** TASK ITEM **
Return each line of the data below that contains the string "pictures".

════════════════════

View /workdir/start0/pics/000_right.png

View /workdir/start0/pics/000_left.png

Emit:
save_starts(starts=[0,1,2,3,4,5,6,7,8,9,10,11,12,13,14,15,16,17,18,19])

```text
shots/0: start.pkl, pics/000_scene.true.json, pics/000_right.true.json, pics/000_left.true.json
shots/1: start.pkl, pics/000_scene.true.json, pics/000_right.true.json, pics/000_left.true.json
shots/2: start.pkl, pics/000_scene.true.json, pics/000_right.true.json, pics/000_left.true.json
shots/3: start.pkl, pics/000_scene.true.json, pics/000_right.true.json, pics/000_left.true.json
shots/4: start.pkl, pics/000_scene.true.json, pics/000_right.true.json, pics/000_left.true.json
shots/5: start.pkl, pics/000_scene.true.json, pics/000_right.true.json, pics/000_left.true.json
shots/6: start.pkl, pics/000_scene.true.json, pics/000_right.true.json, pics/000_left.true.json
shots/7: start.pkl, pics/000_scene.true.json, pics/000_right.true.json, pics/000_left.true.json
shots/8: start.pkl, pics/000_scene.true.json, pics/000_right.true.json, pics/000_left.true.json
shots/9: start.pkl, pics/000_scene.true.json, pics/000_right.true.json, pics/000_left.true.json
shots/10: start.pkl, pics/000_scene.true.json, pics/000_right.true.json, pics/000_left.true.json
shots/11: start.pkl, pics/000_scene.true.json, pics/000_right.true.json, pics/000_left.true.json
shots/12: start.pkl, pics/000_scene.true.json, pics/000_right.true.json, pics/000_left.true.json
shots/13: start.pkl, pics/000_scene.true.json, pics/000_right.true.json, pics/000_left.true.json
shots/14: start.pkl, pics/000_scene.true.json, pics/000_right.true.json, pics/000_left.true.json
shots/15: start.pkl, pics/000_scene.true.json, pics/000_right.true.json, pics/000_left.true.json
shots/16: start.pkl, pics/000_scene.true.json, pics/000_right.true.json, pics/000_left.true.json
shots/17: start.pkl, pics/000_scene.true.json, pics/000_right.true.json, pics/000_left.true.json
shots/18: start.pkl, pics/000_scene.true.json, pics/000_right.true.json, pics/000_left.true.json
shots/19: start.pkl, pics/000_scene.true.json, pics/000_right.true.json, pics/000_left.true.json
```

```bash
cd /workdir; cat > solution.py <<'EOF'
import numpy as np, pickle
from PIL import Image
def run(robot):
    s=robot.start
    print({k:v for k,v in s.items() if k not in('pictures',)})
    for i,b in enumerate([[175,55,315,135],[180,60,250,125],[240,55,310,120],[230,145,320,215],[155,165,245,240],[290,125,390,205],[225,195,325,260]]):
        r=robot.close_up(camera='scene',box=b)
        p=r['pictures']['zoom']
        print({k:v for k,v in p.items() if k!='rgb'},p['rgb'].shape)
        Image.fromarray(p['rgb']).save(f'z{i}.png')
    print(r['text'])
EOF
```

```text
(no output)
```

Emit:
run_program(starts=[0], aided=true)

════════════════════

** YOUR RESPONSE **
    print({k:v for k,v in s.items() if k not in('pictures',)})
        p=r['pictures']['zoom']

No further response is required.